Le meilleur exemple de régulation est celui des centres d'appels. « Au commencement, il n'y avait pas d'apprentissage pour ces métiers. Un Land a donné l'exemple. Des formations ont été mises en place afin de professionnaliser l'activité et d'offrir des perspectives de carrière. Maintenant, les accords ont été étendus aux autres régions », indique Klaus Schömann

Italie : favoriser la mobilité

Alors que dans le sud de l'Italie le chômage concerne plus du quart de la population active, le nord de la Péninsule, en forte croissance, se trouve actuellement dans une situation proche du plein-emploi. Dans certaines professions, la pénurie de main-d'œuvre menace. Certains industriels renoncent à des commandes faute de personnel qualifié.

C'est pour résorber ce déséquilibre, profondément ancré dans l'histoire italienne, mais à un niveau alarmant et politiquement à haut risque, que le gouvernement a fait passer en janvier 1998 une loi-cadre favorisant la mobilité régionale des jeunes.

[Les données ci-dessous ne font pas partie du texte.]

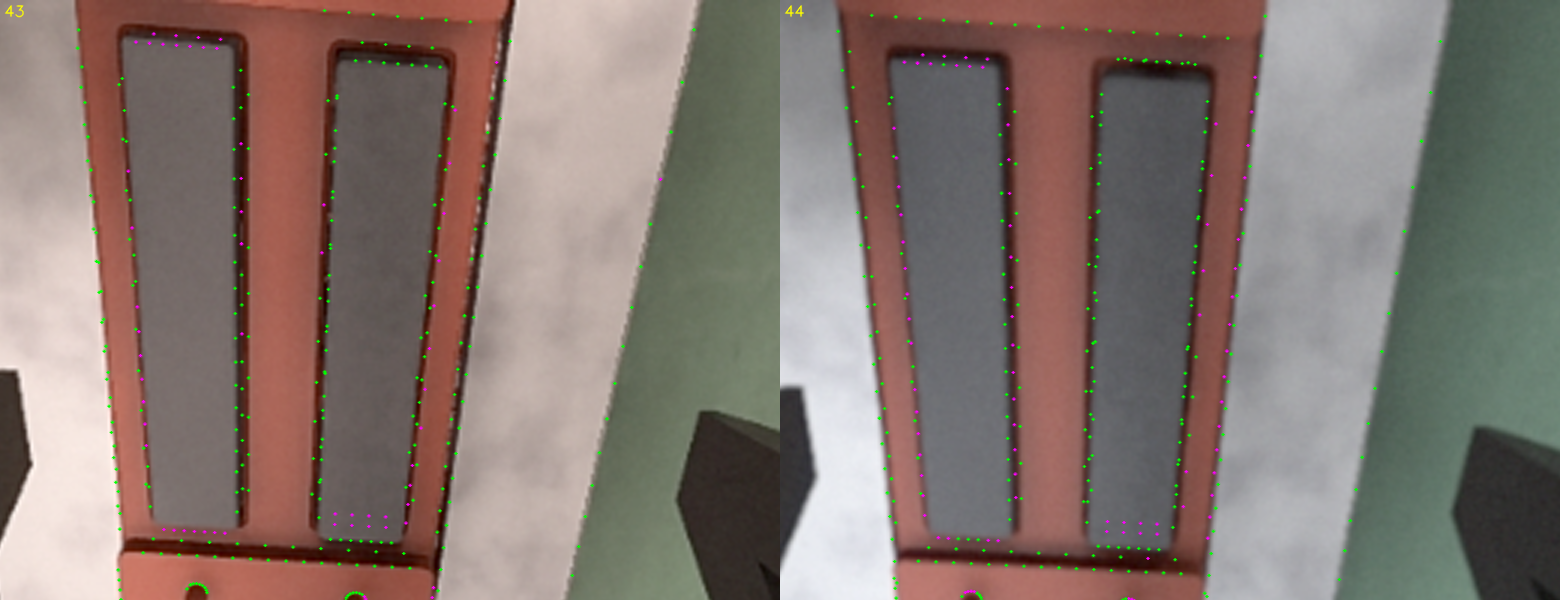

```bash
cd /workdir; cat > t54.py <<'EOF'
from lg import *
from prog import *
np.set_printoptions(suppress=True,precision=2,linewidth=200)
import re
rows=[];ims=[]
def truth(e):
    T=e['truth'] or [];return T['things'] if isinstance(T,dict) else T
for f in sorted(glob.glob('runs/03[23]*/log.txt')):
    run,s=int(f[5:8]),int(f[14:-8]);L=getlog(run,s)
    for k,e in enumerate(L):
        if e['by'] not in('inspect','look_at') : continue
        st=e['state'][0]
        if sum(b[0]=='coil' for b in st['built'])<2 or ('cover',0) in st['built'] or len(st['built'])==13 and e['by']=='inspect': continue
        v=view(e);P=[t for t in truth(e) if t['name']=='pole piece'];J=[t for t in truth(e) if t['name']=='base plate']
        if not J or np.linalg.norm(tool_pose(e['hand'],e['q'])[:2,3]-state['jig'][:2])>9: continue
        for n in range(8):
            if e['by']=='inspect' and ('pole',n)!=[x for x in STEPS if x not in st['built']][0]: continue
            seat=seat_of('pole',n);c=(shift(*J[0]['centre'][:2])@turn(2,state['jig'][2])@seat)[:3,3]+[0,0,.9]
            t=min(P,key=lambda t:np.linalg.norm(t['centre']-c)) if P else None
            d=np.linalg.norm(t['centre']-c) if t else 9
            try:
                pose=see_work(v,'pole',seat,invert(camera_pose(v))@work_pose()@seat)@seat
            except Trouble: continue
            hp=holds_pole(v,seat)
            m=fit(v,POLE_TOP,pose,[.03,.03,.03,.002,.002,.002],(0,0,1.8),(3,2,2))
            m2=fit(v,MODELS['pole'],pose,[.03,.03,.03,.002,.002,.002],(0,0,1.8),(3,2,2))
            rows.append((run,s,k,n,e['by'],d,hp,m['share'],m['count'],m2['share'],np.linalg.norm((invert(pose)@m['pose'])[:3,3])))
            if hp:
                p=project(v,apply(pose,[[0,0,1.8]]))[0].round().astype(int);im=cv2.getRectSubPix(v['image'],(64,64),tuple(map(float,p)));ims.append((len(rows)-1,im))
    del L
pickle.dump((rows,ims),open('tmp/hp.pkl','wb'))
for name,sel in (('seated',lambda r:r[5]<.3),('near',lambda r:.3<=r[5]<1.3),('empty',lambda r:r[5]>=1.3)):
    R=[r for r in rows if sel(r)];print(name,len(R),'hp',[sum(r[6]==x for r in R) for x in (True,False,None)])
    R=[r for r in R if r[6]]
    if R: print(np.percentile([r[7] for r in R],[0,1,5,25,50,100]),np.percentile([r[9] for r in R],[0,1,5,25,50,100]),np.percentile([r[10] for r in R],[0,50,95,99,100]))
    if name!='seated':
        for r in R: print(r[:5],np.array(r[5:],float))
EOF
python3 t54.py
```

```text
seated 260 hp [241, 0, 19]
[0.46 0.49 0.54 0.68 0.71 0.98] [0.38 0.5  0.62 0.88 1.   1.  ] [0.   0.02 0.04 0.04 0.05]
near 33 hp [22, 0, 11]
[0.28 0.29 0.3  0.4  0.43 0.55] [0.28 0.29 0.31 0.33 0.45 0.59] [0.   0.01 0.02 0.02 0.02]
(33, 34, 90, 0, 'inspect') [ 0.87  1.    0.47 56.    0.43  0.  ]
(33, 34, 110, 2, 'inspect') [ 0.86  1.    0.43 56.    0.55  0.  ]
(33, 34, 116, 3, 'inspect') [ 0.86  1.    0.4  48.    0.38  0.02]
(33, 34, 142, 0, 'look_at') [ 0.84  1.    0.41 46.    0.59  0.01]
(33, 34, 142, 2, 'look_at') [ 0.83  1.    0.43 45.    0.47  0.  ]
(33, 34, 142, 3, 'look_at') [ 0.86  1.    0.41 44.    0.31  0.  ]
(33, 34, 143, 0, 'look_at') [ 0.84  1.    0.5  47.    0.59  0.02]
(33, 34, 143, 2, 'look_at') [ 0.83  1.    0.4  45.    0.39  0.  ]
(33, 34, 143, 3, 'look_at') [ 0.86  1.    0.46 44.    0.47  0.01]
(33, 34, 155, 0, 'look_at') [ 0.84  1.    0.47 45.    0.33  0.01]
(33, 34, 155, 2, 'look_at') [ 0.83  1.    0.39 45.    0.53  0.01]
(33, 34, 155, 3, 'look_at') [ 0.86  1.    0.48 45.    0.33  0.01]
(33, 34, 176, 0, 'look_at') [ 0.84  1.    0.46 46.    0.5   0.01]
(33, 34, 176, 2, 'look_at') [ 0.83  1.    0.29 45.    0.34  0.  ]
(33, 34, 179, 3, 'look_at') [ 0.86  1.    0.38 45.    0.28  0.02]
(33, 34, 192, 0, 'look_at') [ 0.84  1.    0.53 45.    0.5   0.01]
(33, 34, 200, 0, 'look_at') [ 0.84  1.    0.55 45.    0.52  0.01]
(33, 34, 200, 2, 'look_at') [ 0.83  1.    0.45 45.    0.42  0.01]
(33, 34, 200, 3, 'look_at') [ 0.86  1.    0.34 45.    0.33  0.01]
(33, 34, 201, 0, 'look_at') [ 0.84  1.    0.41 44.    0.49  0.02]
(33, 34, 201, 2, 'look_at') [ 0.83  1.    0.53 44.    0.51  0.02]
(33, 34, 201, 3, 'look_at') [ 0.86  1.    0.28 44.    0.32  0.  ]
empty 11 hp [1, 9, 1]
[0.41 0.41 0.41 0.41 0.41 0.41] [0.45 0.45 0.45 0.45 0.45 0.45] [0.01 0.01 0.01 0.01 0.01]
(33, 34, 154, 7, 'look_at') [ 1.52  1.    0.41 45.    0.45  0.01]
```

Depuis, les jeunes Italiens au chômage dans le sud du pays peuvent recevoir un financement afin de se loger s'ils partent se former ou chercher un emploi au nord, dans le cadre du plan national d'insertion professionnelle.

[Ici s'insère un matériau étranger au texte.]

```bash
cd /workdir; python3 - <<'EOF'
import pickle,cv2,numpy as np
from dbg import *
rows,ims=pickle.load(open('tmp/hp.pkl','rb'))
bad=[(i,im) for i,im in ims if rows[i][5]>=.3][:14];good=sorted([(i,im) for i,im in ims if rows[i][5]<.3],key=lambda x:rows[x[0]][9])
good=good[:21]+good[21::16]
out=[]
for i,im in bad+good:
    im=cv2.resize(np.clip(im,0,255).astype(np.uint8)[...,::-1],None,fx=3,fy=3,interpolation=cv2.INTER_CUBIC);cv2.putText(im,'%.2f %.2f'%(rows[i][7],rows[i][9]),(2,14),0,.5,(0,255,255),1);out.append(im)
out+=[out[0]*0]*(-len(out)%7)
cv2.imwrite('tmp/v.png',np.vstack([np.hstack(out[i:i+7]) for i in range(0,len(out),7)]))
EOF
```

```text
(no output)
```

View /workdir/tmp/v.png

Les jeunes de 19 à 32 ans peuvent ainsi recevoir une aide au logement de l'ordre de 800 000 lires par mois pendant une durée d'un an. L'objectif est de favoriser soit une insertion locale, soit l'acquisition de compétences qui leur permettront, une fois retournés dans leur région d'origine, de créer leur propre structure ou de travailler pour les entreprises du Nord qui souhaitent s'implanter dans le Mezzogiorno.

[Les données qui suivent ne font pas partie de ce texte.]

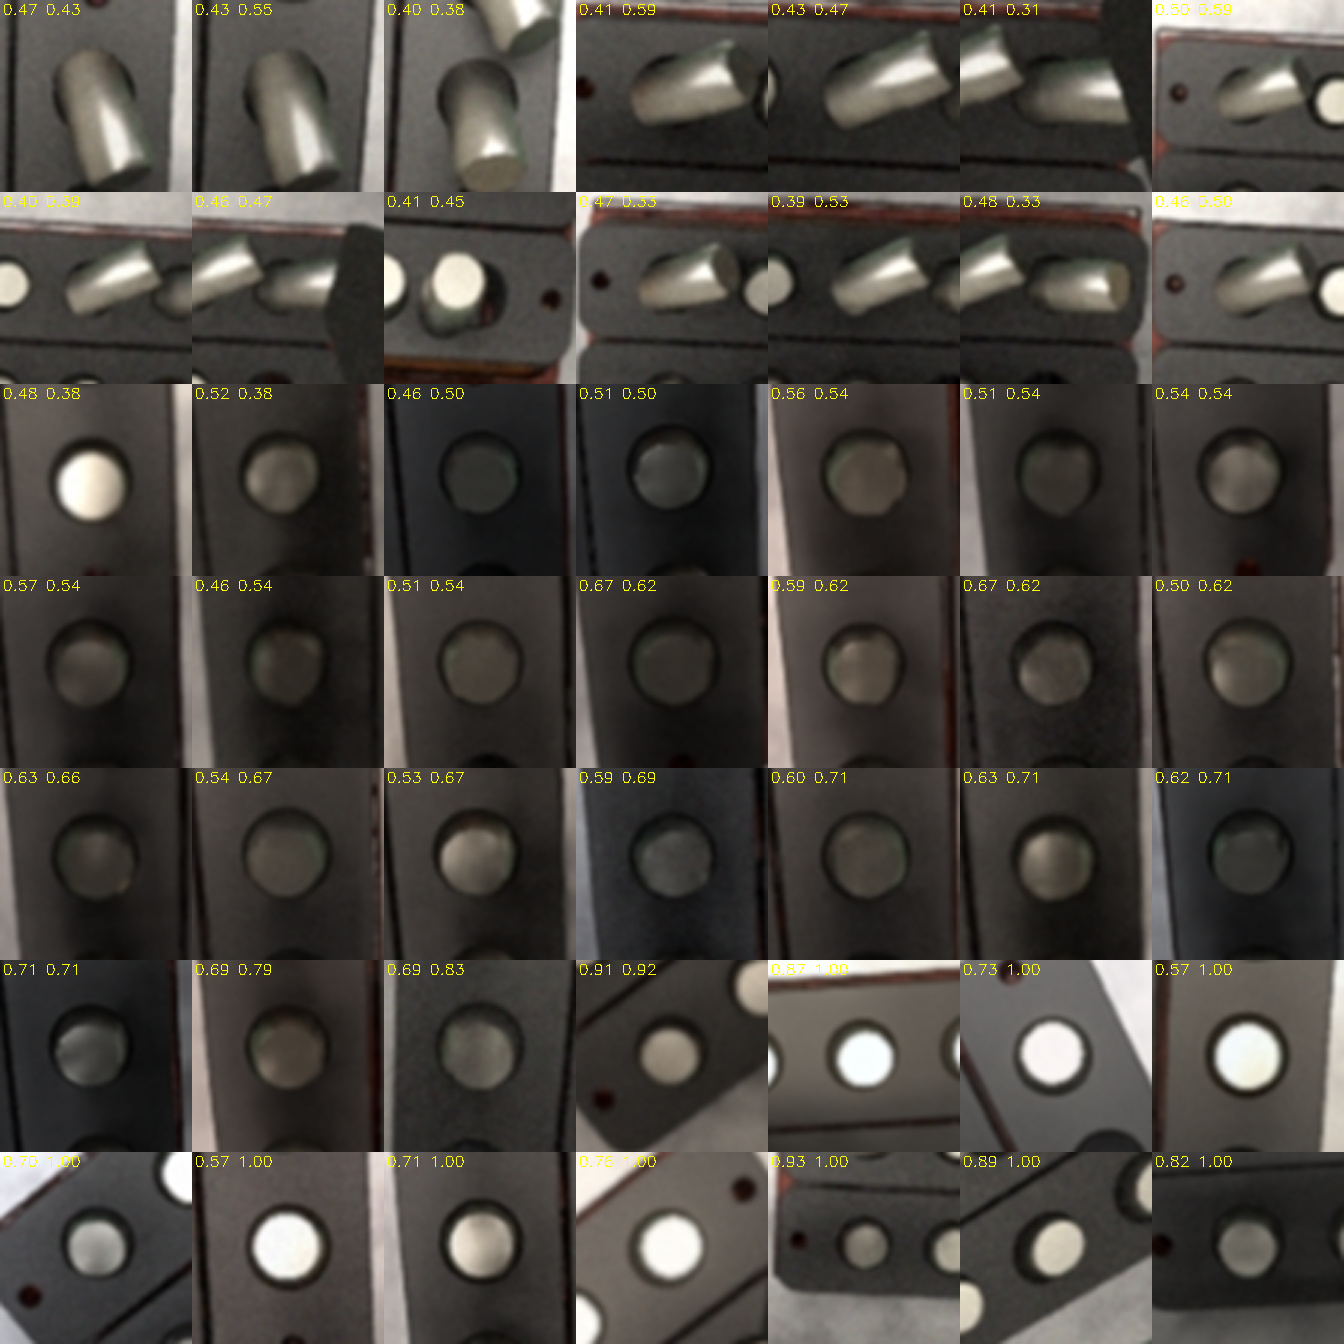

Le projet n'a pas été évalué pour l'instant mais, selon le ministère du Travail, il pourrait concerner quelque 40 000 candidats à la mobilité. En 1997, une expérience pilote avait déjà permis l'embauche de 5 000 jeunes originaires du Sud dans des entreprises d'Émilie-Romagne.

La formule n'est pas transposable telle quelle, mais elle présente un intérêt évident pour la France où le taux de chômage des jeunes varie du simple au double selon les régions : alors que l'Alsace et l'Ile-de-France sont moins touchées, près d'un tiers des jeunes pointent à l'ANPE dans le Nord-Pas-de-Calais ou la Basse-Normandie.